Le Ministère a également participé à des réunions sur la justice pénale internationale tenues par les organismes suivants :

Au Conseil de l’Europe, le Ministère et Affaires mondiales Canada ont contribué à la négociation d’un protocole additionnel à la Convention sur la cybercriminalité du Conseil de l’Europe sur l’accès aux données transfrontalières.

Le gouvernement du Canada est également devenu un membre à part entière de la Commission européenne pour la démocratie par le droit (Commission de Venise); le ministère de la Justice Canada est le chef de file pour la participation du Canada.
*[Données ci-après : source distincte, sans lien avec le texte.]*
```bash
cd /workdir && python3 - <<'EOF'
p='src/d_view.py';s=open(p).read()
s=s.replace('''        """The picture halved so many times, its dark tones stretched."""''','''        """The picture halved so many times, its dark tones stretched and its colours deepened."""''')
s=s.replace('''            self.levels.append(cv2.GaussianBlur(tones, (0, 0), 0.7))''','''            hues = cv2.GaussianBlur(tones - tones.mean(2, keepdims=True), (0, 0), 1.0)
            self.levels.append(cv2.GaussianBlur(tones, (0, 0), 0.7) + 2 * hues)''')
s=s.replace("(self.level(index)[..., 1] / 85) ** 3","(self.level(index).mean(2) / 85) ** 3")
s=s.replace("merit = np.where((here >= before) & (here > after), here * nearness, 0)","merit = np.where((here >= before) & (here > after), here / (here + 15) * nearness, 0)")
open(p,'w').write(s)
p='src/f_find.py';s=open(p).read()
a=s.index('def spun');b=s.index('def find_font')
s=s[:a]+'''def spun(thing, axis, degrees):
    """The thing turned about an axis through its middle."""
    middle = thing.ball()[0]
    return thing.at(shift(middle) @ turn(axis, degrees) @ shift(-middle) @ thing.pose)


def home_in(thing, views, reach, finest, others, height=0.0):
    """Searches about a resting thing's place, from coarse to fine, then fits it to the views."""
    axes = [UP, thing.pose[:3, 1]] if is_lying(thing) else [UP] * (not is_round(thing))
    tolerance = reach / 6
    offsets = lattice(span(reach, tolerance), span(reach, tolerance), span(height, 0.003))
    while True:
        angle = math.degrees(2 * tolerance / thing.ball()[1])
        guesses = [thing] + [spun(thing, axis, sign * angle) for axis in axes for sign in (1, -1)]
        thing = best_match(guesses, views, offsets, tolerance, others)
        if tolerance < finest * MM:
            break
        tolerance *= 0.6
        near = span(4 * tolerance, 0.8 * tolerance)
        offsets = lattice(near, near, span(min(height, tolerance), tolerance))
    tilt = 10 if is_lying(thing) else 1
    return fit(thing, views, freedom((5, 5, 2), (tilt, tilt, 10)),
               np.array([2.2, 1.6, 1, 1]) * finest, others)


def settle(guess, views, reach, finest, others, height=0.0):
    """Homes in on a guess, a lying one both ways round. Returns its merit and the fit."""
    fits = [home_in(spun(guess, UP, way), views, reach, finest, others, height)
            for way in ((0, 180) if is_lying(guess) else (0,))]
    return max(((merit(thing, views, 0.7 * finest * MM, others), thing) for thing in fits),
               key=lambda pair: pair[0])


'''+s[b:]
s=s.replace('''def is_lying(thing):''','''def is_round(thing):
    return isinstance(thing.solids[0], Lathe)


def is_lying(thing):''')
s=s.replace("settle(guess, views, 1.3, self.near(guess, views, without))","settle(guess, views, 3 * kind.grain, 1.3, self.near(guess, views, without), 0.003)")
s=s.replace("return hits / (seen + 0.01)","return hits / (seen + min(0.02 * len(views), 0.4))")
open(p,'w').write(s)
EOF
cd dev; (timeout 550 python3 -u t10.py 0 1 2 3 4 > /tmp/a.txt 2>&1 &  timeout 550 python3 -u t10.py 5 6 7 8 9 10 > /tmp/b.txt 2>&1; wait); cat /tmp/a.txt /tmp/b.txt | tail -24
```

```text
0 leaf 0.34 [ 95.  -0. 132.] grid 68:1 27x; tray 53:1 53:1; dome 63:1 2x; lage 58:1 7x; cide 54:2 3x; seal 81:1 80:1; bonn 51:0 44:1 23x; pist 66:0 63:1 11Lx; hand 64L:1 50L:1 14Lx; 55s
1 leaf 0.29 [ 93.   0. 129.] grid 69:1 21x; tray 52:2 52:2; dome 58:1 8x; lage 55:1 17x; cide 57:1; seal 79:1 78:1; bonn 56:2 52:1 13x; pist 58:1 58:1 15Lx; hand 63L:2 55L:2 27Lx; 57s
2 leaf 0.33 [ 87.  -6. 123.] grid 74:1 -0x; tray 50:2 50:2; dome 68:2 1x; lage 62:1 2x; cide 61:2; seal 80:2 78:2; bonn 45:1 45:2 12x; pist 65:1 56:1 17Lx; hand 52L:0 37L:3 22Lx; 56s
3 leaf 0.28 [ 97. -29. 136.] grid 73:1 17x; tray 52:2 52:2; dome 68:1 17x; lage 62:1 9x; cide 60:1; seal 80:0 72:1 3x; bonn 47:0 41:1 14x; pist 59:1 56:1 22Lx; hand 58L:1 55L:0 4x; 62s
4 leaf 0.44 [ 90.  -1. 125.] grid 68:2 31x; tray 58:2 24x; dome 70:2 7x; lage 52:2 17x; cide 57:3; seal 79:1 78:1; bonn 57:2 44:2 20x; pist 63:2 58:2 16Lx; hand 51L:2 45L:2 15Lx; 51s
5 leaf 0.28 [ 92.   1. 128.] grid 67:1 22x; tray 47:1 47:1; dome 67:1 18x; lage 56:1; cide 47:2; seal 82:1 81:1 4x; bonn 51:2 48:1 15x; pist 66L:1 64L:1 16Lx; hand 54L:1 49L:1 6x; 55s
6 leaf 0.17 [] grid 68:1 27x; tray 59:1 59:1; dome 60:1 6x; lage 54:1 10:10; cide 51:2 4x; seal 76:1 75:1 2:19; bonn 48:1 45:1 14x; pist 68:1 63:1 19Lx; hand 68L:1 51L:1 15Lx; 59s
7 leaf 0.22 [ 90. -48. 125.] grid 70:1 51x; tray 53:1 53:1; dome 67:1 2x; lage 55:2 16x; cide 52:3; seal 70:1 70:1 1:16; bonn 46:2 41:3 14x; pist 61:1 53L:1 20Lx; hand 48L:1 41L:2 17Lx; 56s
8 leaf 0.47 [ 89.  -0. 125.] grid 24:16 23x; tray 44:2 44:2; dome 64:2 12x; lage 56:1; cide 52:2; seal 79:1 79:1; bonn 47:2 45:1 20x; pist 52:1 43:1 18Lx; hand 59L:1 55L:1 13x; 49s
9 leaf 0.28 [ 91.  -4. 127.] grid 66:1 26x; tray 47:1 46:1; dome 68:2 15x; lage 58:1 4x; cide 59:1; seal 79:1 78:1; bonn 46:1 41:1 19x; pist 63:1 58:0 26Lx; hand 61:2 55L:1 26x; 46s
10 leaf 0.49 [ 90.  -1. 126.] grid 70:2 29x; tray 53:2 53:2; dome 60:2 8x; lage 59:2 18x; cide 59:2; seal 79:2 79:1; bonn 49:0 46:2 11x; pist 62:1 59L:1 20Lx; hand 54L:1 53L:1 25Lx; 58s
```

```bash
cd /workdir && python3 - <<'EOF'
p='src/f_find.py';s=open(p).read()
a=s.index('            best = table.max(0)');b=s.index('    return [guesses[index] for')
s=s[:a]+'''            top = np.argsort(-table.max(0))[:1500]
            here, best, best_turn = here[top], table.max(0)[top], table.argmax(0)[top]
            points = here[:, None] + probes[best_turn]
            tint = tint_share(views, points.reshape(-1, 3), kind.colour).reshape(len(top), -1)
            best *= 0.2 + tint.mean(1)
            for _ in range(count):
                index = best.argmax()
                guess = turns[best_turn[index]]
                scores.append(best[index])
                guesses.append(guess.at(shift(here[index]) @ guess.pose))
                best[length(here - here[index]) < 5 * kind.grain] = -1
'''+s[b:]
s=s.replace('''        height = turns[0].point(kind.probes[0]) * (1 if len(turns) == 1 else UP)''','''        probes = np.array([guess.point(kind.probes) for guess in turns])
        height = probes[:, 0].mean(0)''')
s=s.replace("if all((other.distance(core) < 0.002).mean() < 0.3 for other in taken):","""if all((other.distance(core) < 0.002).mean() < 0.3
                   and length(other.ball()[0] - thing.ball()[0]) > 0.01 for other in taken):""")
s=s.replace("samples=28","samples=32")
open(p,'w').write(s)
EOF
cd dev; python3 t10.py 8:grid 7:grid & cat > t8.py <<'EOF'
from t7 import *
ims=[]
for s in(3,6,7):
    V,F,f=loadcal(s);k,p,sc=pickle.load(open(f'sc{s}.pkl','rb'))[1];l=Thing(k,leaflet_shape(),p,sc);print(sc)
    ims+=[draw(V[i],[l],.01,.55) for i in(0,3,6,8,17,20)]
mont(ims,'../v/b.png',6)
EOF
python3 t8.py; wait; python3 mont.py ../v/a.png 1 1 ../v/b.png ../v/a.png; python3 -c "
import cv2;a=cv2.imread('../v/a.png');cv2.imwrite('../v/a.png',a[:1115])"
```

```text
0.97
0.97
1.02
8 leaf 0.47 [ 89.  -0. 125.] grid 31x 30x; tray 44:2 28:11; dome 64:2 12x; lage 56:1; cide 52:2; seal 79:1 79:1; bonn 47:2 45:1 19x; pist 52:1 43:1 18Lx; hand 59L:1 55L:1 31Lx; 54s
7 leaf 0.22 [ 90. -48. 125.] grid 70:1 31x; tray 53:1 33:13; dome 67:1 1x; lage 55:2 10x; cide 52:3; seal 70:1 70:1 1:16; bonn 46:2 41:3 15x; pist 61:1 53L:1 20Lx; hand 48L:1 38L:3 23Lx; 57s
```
La composition de la Commission de Venise est conforme au mandat, aux politiques et aux programmes du Ministère, qui font la promotion du respect du constitutionnalisme, de la primauté du droit, de l’administration de la justice (y compris l’indépendance judiciaire), des droits de la personne et de la protection des minorités.

Dans le domaine du droit de la famille, le Ministère a présenté un projet de loi en vue de moderniser le système de justice familiale du Canada afin qu’il soit plus pertinent, accessible et efficace (projet de loi C-78, Loi modifiant la Loi sur le divorce, la Loi d’aide à l’exécution des ordonnances et des ententes familiales et la Loi sur la saisie-arrêt et la distraction de pensions et apportant des modifications corrélatives à une autre loi). Il s’agit de la première modification importante au régime de droit de la famille du Canada depuis plus de 20 ans. Les nouvelles dispositions législatives visent à mettre l’intérêt des enfants en premier lieu, à contribuer à réduire la pauvreté des enfants, à lutter contre la violence familiale et à améliorer l’efficacité et l’efficience du système de justice familiale. En outre, le projet de loi permet aux parties d’utiliser l’une ou l’autre des langues officielles dans toutes les procédures devant les tribunaux de première instance en vertu de la Loi sur le divorce.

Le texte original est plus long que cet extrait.